The dummy didn't explode or shatter. It simply unraveled, collapsing into a neat pile of separate, inert reeds as if it had never been assembled.

He turned his attention to a heavy stone block. He focused, not on breaking it, but on the microscopic fractures within its structure. He poured a fraction more power into the thought.

The block didn't crack. It disintegrated into a fine, uniform grey sand that whispered to the ground.

The power was immense. And utterly silent. It left no flashy light show, no roaring explosion. It simply ended things. It returned them to a state of base potential.

This was what he was now.

A flicker of movement in the shadows of a nearby archway caught his enhanced sight. He saw the distortion in the darkness, a patch of shadow that was too still, too dense.

He didn't run.
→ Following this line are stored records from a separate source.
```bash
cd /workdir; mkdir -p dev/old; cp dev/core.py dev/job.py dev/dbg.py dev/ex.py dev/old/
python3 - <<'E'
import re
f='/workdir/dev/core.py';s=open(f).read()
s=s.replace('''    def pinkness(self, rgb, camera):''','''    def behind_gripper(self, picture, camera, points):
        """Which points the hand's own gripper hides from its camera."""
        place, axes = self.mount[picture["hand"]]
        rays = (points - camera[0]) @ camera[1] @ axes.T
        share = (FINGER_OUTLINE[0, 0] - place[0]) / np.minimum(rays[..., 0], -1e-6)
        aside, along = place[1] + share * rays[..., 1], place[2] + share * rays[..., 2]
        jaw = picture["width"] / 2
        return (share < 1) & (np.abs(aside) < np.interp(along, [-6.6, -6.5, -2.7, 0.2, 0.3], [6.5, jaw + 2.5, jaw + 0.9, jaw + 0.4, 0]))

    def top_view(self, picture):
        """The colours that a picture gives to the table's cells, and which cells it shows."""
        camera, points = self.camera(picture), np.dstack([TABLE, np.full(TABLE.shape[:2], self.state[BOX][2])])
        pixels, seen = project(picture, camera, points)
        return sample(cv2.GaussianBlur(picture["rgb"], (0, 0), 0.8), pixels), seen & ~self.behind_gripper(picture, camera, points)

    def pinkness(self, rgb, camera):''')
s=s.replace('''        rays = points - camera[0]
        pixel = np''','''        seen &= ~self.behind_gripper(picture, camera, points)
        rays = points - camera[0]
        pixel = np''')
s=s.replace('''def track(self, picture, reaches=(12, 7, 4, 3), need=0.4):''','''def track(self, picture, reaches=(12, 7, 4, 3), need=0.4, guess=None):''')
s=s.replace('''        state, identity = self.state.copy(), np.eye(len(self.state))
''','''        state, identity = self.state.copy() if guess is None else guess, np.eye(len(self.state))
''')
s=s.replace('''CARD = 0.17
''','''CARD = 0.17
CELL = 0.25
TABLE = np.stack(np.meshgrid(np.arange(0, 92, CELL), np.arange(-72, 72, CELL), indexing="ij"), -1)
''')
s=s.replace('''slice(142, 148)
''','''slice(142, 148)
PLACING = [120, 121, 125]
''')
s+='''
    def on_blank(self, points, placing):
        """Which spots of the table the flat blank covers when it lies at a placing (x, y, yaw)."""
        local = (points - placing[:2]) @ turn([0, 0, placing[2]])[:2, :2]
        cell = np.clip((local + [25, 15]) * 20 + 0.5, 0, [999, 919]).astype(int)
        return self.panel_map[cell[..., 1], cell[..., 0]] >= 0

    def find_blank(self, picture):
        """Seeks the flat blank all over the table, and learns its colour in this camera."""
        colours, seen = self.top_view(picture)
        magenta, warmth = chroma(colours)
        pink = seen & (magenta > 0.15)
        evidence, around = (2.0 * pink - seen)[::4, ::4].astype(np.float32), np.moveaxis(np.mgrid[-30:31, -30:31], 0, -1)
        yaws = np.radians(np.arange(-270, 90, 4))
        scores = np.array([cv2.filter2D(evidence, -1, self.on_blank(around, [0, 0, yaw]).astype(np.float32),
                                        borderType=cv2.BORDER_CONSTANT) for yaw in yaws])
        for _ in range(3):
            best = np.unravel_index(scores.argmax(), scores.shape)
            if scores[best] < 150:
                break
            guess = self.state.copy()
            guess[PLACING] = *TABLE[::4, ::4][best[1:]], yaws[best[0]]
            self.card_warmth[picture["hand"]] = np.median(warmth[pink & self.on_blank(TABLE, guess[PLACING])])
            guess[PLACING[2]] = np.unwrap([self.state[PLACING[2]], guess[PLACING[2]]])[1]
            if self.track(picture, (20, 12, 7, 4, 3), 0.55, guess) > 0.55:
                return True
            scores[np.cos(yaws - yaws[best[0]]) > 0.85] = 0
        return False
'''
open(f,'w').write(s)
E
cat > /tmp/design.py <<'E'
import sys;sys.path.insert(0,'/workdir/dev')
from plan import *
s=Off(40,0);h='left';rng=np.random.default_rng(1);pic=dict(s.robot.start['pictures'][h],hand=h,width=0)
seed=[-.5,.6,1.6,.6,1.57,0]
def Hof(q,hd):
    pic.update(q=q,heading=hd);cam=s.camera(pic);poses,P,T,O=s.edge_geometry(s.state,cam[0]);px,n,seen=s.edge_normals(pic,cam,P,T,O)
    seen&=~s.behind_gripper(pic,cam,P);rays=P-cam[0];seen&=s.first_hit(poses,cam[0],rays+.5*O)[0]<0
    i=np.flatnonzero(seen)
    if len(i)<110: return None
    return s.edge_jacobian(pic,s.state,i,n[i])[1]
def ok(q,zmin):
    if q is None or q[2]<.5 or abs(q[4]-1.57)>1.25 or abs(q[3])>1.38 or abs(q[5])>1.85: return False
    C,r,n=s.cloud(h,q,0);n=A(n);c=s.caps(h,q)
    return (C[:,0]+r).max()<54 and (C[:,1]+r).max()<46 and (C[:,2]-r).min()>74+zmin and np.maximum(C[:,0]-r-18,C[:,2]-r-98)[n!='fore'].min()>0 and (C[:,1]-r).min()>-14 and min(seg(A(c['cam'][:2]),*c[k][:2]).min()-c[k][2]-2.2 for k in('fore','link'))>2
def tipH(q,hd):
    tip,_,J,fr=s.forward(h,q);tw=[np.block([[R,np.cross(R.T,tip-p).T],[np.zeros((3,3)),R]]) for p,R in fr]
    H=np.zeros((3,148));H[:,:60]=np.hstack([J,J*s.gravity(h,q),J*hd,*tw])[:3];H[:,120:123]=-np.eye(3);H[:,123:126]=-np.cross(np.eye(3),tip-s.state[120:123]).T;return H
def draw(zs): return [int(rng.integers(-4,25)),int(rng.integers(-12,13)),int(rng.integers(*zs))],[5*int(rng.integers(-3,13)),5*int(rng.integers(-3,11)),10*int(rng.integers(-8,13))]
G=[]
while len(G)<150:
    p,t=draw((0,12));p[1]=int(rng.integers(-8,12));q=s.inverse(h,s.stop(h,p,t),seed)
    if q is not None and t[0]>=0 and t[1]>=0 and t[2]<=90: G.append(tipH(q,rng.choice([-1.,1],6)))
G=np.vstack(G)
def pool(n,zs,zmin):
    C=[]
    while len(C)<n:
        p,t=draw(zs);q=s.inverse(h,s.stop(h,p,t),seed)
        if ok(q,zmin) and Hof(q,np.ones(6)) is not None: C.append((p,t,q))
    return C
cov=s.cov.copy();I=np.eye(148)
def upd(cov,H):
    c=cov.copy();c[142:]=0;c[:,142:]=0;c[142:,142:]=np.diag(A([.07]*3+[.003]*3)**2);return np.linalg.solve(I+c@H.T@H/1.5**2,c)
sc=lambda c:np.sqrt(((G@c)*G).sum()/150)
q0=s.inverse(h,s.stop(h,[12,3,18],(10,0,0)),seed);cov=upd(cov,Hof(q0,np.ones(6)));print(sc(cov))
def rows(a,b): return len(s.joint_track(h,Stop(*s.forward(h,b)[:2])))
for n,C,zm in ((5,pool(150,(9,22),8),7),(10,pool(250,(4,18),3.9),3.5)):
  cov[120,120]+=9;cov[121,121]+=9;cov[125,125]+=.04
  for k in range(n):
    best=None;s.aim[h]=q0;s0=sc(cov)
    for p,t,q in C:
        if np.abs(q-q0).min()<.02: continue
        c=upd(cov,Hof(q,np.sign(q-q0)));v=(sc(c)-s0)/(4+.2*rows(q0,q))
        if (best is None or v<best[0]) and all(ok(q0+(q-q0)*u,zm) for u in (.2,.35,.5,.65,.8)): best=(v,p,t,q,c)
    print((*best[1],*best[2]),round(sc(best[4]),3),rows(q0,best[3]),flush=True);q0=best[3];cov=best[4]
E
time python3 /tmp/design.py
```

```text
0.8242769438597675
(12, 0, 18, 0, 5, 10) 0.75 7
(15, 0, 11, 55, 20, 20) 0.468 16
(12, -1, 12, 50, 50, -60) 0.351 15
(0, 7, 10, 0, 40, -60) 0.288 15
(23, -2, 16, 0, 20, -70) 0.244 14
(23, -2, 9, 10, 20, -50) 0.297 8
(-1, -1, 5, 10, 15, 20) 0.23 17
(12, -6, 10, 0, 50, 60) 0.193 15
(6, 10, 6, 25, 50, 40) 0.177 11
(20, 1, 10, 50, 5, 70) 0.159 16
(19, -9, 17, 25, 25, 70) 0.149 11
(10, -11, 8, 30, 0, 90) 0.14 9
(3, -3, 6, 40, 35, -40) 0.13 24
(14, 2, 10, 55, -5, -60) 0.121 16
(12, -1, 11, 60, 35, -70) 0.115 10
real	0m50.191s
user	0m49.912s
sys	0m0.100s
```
He stood his ground, his newfound power humming in his veins.

"Come out, Corvus," Silas said, his voice echoing flatly in the empty yard. "I know you are there."

The patch of shadow detached itself from the archway. Agent Corvus stepped into the moonlight, his white suit seeming to glow. His expression was not one of anger or surprise, but of profound, clinical satisfaction.

"No light explosion this time, Mr. Vale," Corvus said, his voice soft. "No chaotic fluctuations. Just quiet dissolution." He gestured with his chin towards the pile of sand that had been a stone block. "The progression is remarkable. And it confirms my hypothesis."

He took a step forward, and the air grew cold.

"You are not a user of forbidden magic, Vale. You are a source of it. Your familiar is not a separate entity you command. It is a part of you. A symbiotic anomaly that is rewriting your very existence."

He raised his crystalline device. This time, it didn't hum with a scanning beam. It glowed with a harsh, golden light that felt aggressive, purging.

"And that," Corvus said, his wintery eyes locking with Silas's, "makes you a Class Three Reality Deviancy. And my mandate regarding such deviations is very, very clear."

The hunter was done observing. The purge had begun.